Du côté nef, le jubé avait l’aspect d’un cloître, avec sept arcades – chacune d’elles composée d’une double ouverture, d’une rose et surmontée d’un gâble.
Entre les gâbles, au niveau du parapet, prenaient place les reliefs de l’enfance du Christ : c’est dire que la méditation sur la venue du Christ dans l’histoire des hommes était  – vraiment – au centre de la cathédrale.

Le jubé est détruit en 1763. Au cours des années suivantes, plusieurs bas-reliefs du jubé servent à des réparations ou aménagements du dallage, face sculptée tournée contre terre. Certains, parmi les plus importants, sont utilisés dans le déambulatoire, au niveau des grilles latérales du chœur. Cette solution, aussi choquante paraisse-t-elle, a sans doute l’intérêt de conserver dans la cathédrale des fragments essentiels. Lassus, entreprend des fouilles en 1848, qui permettent de les identifier.

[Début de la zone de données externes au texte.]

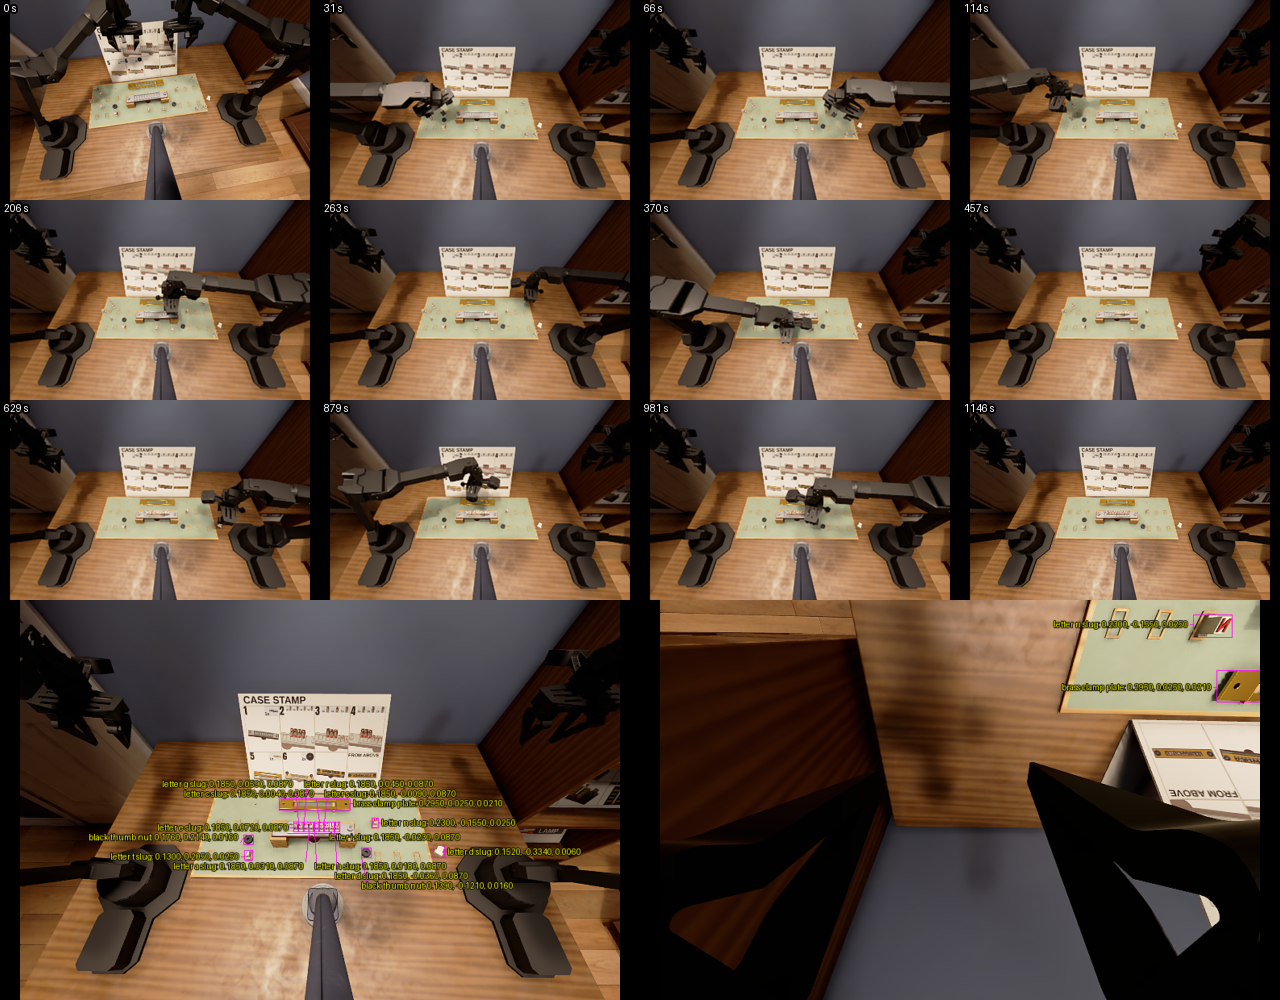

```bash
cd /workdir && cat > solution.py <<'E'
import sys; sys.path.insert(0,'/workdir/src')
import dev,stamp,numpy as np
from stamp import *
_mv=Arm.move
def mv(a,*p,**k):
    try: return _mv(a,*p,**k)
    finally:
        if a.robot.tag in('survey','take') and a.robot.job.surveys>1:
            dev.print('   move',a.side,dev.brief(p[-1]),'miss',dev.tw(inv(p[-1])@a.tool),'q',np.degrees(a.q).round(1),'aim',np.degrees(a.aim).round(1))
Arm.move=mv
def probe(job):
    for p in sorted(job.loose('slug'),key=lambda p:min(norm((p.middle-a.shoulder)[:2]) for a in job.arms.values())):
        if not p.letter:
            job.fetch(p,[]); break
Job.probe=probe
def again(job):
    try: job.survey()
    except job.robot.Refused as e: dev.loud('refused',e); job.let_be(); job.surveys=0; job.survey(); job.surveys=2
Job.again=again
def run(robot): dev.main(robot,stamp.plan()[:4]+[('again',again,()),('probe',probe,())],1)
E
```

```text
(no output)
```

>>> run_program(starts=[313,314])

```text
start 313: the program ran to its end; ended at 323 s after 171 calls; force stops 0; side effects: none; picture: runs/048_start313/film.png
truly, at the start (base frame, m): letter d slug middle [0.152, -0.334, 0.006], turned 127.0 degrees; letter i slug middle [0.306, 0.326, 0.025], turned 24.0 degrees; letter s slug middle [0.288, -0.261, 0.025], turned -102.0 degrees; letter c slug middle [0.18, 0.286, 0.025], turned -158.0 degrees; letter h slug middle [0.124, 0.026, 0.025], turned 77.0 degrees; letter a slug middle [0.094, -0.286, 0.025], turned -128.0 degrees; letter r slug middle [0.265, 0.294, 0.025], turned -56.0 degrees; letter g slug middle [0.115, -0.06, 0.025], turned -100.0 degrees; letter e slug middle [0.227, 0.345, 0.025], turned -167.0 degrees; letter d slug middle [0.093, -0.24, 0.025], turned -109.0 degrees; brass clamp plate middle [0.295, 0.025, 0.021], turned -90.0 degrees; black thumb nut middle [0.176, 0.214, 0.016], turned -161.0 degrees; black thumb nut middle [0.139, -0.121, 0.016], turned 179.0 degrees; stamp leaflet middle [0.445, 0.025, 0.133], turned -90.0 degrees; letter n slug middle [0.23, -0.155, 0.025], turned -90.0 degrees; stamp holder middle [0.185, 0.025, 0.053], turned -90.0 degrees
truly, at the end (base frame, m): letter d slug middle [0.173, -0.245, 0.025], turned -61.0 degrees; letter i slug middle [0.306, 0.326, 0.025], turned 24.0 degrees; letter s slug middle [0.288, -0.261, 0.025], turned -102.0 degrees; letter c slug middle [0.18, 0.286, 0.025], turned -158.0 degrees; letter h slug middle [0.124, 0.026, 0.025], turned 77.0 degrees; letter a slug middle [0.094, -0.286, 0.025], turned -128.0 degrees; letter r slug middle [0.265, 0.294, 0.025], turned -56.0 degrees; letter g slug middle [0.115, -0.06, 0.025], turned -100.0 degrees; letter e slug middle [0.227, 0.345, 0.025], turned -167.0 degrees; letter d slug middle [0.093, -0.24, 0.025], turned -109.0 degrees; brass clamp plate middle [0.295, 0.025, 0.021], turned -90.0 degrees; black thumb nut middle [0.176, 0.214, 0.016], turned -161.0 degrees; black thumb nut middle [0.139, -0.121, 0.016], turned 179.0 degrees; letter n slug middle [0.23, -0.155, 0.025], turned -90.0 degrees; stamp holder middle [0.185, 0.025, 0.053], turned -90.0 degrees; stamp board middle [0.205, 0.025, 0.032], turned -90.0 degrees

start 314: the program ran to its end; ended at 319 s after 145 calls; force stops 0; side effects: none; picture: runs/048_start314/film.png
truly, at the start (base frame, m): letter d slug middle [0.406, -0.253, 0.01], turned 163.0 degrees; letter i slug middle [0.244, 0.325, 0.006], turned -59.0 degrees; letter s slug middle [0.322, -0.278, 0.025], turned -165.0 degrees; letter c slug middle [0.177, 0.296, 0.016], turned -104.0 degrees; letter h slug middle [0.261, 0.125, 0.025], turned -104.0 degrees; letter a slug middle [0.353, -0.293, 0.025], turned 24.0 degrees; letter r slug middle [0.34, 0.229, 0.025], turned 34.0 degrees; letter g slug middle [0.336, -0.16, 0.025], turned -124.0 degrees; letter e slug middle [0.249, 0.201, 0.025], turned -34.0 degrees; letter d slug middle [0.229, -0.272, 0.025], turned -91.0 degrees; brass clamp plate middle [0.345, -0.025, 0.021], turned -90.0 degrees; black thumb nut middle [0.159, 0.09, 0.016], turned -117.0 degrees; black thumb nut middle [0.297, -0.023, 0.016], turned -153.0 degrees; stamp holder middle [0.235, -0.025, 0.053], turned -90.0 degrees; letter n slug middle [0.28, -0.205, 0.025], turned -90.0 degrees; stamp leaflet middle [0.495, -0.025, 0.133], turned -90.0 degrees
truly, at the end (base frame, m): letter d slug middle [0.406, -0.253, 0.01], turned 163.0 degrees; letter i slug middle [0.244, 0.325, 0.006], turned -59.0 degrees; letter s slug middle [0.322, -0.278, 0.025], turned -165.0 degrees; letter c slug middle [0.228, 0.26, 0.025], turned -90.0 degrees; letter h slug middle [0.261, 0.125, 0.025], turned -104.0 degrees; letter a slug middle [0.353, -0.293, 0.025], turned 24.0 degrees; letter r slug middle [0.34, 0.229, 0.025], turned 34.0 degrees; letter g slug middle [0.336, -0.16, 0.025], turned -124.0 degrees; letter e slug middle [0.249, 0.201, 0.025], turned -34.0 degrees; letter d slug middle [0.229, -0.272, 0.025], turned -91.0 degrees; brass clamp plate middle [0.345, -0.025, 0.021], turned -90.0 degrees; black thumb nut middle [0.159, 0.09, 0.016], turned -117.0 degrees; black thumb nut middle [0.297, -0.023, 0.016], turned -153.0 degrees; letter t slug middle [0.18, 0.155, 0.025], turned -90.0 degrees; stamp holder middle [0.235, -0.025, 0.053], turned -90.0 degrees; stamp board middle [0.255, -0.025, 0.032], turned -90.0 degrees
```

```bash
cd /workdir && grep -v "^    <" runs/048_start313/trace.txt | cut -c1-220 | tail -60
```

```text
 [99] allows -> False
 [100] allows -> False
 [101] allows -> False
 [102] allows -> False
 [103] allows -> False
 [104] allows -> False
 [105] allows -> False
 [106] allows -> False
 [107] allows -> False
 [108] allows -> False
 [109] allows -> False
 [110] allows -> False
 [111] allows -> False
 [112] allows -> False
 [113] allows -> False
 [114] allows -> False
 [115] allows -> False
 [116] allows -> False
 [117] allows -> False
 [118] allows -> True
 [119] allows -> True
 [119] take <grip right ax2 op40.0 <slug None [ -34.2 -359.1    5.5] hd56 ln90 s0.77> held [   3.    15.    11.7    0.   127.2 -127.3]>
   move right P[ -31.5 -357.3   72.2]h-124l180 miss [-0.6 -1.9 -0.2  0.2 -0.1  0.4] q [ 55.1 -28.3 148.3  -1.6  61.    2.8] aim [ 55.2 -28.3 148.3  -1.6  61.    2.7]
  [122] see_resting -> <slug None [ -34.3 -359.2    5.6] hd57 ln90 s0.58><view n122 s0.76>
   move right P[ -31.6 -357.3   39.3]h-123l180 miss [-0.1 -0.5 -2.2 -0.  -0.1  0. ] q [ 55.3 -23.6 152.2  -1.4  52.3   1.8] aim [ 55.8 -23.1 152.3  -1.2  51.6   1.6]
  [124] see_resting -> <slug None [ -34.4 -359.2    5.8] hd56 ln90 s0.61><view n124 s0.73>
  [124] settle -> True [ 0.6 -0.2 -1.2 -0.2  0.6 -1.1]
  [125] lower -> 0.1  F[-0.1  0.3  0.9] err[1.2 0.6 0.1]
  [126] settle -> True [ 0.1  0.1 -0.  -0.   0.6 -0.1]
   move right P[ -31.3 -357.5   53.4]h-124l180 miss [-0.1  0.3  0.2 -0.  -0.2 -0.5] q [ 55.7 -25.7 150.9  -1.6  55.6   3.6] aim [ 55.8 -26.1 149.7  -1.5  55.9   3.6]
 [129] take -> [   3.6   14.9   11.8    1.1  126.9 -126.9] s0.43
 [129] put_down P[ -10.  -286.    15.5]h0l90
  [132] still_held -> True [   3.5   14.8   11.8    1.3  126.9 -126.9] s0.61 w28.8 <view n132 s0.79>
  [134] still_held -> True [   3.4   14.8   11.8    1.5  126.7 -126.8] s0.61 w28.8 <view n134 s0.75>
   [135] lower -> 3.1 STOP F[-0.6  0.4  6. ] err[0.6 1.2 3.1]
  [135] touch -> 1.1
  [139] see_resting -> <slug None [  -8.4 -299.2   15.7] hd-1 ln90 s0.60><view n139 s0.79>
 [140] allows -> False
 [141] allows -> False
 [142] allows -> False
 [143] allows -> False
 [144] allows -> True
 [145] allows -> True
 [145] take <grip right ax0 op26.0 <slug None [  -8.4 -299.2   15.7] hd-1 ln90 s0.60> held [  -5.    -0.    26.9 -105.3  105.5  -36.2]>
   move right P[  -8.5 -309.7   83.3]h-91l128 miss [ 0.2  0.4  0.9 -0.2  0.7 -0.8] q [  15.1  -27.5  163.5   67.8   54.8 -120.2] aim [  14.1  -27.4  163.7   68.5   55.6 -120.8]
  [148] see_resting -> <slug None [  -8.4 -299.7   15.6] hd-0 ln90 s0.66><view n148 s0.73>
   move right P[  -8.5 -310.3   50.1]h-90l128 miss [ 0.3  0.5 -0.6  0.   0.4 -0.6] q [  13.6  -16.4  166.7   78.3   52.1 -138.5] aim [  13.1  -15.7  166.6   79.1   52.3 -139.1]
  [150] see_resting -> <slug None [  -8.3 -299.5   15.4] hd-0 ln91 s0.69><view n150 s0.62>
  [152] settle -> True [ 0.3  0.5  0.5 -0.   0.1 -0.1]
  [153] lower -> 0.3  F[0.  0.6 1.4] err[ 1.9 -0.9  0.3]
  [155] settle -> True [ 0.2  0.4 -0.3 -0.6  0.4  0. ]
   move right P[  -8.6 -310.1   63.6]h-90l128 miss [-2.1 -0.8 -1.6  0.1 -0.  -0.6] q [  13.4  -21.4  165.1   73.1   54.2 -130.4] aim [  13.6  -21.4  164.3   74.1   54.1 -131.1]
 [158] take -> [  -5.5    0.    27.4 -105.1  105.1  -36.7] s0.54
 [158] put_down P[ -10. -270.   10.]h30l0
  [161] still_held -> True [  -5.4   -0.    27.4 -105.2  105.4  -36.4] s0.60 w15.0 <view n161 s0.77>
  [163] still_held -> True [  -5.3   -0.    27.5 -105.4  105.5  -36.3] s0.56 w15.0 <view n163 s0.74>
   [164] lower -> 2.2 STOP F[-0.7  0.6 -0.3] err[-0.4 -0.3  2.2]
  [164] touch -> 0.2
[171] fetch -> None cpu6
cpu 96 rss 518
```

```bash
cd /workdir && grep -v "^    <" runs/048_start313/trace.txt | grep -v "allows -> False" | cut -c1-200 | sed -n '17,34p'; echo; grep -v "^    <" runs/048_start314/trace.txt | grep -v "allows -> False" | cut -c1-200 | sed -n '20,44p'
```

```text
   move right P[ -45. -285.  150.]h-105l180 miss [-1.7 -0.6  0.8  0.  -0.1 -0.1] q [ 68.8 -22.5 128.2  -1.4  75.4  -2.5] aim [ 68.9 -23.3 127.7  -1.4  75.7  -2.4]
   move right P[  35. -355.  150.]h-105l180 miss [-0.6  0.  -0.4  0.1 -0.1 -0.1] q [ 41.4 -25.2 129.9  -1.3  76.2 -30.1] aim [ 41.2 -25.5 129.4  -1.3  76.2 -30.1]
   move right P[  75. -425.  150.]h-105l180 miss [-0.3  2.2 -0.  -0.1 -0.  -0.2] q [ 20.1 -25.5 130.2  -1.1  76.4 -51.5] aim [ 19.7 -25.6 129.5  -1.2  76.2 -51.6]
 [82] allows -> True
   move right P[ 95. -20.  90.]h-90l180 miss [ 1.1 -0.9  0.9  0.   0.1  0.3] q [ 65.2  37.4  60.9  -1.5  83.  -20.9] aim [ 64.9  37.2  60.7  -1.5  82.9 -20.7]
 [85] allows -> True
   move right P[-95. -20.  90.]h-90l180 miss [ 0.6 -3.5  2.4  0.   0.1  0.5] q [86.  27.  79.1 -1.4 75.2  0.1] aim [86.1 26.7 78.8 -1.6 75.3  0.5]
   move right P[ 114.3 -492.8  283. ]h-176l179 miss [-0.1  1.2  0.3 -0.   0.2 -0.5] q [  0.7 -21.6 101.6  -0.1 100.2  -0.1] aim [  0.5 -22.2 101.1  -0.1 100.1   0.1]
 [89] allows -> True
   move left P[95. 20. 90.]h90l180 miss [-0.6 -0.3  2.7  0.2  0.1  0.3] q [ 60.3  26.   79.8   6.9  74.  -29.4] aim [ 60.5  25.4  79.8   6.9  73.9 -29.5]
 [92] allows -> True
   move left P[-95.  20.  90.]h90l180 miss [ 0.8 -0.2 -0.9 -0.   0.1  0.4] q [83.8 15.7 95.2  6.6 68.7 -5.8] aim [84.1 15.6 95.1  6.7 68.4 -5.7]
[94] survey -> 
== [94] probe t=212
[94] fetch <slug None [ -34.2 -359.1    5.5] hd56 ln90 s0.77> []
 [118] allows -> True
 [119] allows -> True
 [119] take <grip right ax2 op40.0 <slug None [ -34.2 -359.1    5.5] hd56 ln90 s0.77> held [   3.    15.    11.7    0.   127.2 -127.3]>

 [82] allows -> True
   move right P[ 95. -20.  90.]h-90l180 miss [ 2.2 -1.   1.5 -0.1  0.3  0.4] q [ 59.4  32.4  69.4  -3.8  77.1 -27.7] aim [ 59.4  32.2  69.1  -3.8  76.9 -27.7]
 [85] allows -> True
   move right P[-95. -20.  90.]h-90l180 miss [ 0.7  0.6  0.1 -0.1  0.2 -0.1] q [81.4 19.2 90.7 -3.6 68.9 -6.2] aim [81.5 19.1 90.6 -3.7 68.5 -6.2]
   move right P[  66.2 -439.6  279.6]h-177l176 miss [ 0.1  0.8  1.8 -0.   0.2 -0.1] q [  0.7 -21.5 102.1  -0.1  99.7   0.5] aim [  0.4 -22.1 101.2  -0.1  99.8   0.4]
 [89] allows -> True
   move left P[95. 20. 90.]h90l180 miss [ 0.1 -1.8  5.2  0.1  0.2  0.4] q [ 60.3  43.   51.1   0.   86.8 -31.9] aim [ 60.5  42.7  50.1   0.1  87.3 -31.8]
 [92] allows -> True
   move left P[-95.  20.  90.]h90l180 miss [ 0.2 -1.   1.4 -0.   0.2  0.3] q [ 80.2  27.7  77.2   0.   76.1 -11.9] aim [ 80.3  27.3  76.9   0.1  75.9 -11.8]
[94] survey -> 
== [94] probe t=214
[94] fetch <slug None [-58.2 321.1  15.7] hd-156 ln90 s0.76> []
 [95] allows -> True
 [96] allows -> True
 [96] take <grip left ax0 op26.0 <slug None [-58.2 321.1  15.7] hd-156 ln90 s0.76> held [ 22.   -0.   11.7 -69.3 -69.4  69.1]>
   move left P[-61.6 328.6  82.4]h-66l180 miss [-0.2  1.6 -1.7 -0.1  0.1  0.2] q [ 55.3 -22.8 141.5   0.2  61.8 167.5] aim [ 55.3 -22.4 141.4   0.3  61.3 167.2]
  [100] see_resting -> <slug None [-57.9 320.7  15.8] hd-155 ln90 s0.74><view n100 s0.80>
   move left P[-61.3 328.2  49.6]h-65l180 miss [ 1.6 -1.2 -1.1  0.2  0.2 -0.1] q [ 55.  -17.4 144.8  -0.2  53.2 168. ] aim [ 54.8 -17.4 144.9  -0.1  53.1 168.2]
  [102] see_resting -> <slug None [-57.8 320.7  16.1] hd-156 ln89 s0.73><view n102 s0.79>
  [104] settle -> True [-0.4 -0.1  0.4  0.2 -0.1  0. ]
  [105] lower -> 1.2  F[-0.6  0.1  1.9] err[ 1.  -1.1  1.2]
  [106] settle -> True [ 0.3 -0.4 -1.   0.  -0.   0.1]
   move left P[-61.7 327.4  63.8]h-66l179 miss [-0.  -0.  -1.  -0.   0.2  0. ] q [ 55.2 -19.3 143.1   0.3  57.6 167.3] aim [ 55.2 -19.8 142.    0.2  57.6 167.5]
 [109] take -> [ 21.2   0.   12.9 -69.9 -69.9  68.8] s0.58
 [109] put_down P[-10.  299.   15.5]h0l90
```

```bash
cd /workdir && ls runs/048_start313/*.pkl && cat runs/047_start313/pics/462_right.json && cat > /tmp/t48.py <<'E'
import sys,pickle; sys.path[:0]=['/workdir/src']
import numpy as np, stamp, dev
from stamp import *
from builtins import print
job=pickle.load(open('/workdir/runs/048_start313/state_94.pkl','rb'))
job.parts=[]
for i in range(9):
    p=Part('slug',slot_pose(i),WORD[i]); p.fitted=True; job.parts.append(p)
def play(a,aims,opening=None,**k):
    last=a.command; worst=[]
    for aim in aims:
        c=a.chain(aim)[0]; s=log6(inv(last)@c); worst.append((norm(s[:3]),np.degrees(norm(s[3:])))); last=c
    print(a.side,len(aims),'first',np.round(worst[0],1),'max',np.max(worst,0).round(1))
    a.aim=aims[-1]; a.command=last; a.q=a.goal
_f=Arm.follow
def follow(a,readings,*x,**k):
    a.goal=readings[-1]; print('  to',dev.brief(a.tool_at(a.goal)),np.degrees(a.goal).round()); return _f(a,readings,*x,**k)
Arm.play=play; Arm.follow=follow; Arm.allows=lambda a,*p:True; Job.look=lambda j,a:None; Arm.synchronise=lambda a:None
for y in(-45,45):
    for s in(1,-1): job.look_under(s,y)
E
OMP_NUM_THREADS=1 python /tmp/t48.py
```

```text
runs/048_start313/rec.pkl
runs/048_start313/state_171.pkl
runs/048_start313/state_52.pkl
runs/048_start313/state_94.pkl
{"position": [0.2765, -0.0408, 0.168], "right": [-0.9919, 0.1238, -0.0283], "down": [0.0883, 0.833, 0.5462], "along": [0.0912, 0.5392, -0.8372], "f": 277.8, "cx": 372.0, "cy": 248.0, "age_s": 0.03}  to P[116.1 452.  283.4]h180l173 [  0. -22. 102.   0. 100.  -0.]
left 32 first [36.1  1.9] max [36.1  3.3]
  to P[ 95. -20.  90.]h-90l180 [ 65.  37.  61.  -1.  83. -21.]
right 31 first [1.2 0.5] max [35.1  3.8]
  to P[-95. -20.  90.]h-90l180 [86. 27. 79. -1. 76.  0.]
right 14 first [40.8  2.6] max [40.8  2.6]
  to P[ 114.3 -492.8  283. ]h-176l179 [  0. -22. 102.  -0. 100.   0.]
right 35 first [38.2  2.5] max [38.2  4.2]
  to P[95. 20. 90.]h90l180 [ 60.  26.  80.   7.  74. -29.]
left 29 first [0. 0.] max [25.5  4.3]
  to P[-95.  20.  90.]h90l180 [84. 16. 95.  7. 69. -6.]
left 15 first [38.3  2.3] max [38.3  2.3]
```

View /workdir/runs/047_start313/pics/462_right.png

Emplacement - déambulatoire sud.
Emplacement - déambulatoire nord. Une dalle de pierre tendre, qui avait ainsi remplacé au XIXe siècle certains bas-reliefs du jubé, était fracturée. Elle a été remplacée en avril 2009.
Présentation du jubé au XIXe siècle - dans la chapelle Saint-Martin de la crypte. La présentation est typique de la muséographie de l’époque, qui privilégie l’accrochage au mur et juxtapose les fragments jusqu’à saturation.
Jusque dans les années 1975-76, la chapelle est lambrissée et peinte - au motif de la colombe, utilisant des cartons de Paul Durand. Cette chapelle accueillera par la suite plusieurs statues originales du portail royal.
Plusieurs bas-reliefs, considérés parmi les plus représentatifs et élaborés de l’art gothique, ont été moulés pour figurer au Musée de sculpture comparé, au palais de Chaillot.
Photographie de Henri Olivier (1923) - Bibliothèque de l’Architecture et du Patrimoine.
Une reconstitution d’une arcade du jubé, avec deux bas-reliefs, figurait dans la grande exposition L’Europe gothique, organisée à Paris en 1968 à l’initiative du Conseil de l’Europe.
Dans les années 1960, les fragments du jubé rejoignent la présentation du trésor de la cathédrale, dans la chapelle Saint-Piat. Les éléments les plus significatifs sont sélectionnés et disposés sur des consoles, le long des murs latéraux. Le trésor fermera en 1995.
Carte postale années 90/92.
Vue de la salle capitulaire, située sous la chapelle Saint Piat. Cette salle voûtée ou l’on observe d’importants restes de peinture murale (XIVe siècle) est prévue pour accueillir à terme les éléments sculptés provenant du jubé, dans une nouvelle muséographie qui permettra d’en admirer les détails dans des conditions optimales et de mieux visualiser à quoi ressemblait l’ensemble de la construction.
Le bas-relief le plus célèbre : celui de la Nativité. Il faut le situer, de l’avis de nombreux critiques, à la hauteur des plus grandes œuvres de la sculpture universelle. Élégance des drapés, intensité des regards, douceur infinie des gestes, spiritualité à fleur de peau, portée du message : une puissance esthétique et mystique qui ne peut laisser indifférents.